A far more effective approach is to identify a single gap or problem that exists today for a particular cohort and build it better than anyone else. Understanding that it will be used in conjunction with other tools, it also needs to interoperate with other systems easily. The ubiquitous implementation of RESTful APIs has made this possible. Products like Slack make it incredibly easy to integrate other systems and tools into your communications workflow. Moreover, tools like Zapier and IFTTT have made it easy to stitch together your favorite tools and automate tasks.

  • Benefits: Doesn’t require users to change their behavior
  • Challenges: May limit adjacent enterprise opportunities

One product, One user, One market
Speaking again to the problems of “end-to-end” product strategies, just about every successful company you can think of started with one product, designed for one type of user, in one geography. This is true of Amazon (books), Apple (hobbyist computers), Tesla (electric sports car for the silicon valley elite); and even applies to non-technical entrepreneurs of the past. Chanel came to market with a single hat for a particular type of women. Levis made denim work pants.
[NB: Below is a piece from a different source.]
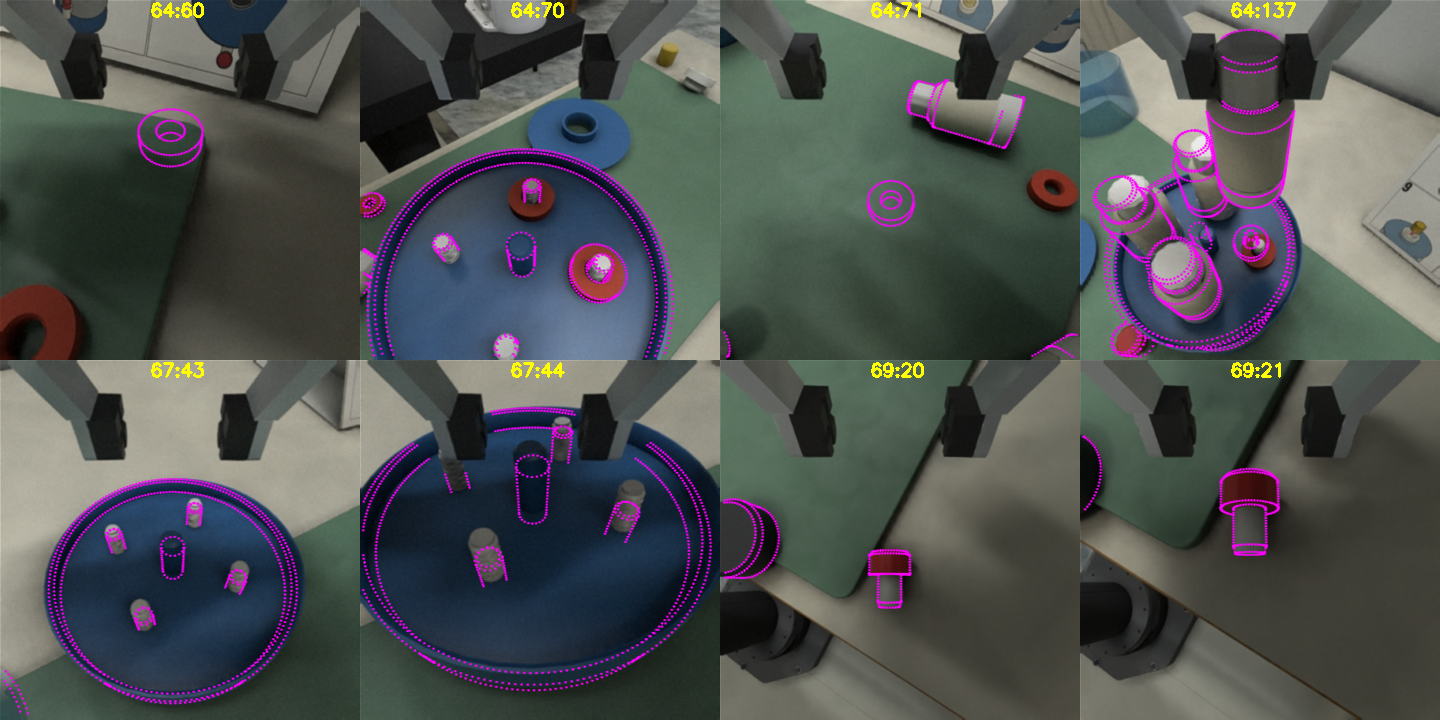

With the declining cost and rapid pace of software development, a tendency has emerged to do more out of the gate: more products and more features for more users. The problem is that this goes against modern product development best practices and dramatically increases risk. The truth is that you don’t know how your product will perform until you bring it to market. Fortunately, the same technological advancements that drive a desire to do more have also made it possible to quickly bring a product to market and perform quantitative and qualitative data analysis to drive rapid improvements. This sounds a lot easier than it is. Complexities and unforeseen issue abound, so it’s in everyone’s best interest to keep things as simple and focused as possible.

Once you have achieved success (as measured by your key performance metrics) with a single product, aimed at a single user persona in a single geography, you can raise more money, hire more people and begin to expand into adjacent markets and build new products.

  • Benefits: Quickly deliver an MVP and iterate to find product/market fit
  • Challenges: Requires disciplined and sequenced market approach

Customer Service & Communications
Younger generations are growing increasingly cynical of advertising and other forms of traditional marketing. Duplicitous fads like “native advertising” have further eroded their trust. They don’t want to be sold to, and they are too perceptive to be duped by advertising disguised as content. The brands that are genuinely connecting with younger audiences are taking a far more transparent and authentic approach to engagement. They are investing in the end-to-end user experience, which goes far beyond the “product,” extending into customer service and communications. These brands are building user trust, the core foundation on which long-term brand loyalty is built.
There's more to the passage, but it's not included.